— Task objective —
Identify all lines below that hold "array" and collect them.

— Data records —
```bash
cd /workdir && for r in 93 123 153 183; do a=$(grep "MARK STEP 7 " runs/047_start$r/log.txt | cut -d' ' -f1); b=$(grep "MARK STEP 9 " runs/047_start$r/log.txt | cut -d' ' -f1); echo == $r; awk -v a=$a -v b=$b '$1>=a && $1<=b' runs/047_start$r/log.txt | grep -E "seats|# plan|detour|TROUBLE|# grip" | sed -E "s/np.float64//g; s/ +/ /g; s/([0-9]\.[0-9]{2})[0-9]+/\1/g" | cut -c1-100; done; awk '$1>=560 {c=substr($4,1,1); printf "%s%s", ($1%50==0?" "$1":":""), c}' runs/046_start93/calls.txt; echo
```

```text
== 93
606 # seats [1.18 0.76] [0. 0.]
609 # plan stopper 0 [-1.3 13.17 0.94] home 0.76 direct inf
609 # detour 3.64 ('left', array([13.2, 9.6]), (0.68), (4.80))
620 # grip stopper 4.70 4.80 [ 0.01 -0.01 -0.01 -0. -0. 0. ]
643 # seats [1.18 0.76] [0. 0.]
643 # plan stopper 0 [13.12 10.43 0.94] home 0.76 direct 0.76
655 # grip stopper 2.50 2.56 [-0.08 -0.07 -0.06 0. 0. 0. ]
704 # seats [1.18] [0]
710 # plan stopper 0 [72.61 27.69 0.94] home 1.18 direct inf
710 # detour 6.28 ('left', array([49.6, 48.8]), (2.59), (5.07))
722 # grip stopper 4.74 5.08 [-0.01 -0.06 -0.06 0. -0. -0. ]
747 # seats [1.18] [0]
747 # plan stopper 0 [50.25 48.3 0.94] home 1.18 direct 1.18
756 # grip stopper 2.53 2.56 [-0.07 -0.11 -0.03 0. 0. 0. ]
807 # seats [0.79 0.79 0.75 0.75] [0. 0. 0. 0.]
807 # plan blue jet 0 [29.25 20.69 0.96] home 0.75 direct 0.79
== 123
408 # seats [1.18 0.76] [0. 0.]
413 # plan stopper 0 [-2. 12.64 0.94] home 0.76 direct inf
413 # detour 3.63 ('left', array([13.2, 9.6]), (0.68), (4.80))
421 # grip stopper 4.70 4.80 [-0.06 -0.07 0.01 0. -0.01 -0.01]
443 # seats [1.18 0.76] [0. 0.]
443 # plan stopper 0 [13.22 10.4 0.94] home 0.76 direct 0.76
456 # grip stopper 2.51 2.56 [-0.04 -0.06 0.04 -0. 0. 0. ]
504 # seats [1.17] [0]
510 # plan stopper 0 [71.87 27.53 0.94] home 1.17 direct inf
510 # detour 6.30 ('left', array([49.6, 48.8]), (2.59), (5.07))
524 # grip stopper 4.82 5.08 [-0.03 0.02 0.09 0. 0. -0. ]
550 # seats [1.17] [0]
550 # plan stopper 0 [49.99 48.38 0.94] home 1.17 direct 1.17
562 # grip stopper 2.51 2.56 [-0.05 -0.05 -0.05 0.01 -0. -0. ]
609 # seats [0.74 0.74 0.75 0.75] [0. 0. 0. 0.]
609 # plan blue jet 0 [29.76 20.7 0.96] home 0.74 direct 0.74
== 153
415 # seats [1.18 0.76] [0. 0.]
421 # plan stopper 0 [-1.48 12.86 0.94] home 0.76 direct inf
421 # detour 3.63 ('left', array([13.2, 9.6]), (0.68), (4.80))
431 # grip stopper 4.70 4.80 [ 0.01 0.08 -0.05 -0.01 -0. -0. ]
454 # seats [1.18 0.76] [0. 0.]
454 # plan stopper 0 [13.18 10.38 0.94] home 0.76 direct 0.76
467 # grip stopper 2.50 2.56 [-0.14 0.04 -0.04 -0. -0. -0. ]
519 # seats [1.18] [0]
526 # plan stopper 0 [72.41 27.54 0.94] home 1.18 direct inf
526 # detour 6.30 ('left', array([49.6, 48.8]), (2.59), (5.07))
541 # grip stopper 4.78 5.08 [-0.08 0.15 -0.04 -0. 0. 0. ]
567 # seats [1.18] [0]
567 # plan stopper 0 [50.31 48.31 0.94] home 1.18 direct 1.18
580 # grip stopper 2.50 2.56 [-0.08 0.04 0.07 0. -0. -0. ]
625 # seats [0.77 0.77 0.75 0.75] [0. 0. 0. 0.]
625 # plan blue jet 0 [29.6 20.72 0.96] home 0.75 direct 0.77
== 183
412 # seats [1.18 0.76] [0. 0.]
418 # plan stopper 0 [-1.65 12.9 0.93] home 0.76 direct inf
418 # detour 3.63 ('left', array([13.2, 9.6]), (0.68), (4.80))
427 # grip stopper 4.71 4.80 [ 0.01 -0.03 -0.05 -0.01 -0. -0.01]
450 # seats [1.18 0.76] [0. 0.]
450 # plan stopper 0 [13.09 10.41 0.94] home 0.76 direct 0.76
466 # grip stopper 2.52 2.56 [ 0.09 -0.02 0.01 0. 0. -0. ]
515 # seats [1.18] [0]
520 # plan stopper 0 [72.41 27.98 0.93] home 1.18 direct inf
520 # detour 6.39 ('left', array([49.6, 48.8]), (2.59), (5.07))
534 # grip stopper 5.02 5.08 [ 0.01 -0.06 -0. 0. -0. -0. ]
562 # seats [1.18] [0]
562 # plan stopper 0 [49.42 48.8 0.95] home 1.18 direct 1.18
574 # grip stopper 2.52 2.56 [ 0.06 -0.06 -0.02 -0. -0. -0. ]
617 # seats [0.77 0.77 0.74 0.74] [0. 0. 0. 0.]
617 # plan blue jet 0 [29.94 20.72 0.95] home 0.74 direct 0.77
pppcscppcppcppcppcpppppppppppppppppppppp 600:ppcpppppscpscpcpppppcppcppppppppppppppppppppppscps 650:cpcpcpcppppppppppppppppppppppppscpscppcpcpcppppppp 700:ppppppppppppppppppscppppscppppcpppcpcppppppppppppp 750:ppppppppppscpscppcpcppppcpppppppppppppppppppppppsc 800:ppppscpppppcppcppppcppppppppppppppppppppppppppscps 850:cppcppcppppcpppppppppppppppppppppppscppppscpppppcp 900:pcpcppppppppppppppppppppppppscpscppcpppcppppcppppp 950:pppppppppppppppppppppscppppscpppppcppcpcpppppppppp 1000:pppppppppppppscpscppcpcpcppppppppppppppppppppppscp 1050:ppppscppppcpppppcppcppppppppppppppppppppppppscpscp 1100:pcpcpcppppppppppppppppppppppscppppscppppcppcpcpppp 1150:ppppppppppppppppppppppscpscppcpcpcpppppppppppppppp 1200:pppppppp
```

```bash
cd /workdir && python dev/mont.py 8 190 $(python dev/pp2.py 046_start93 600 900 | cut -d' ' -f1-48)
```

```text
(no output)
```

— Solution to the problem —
609 # detour 3.64 ('left', array([13.2, 9.6]), (0.68), (4.80))
710 # detour 6.28 ('left', array([49.6, 48.8]), (2.59), (5.07))
413 # detour 3.63 ('left', array([13.2, 9.6]), (0.68), (4.80))
510 # detour 6.30 ('left', array([49.6, 48.8]), (2.59), (5.07))
421 # detour 3.63 ('left', array([13.2, 9.6]), (0.68), (4.80))
526 # detour 6.30 ('left', array([49.6, 48.8]), (2.59), (5.07))
418 # detour 3.63 ('left', array([13.2, 9.6]), (0.68), (4.80))
520 # detour 6.39 ('left', array([49.6, 48.8]), (2.59), (5.07))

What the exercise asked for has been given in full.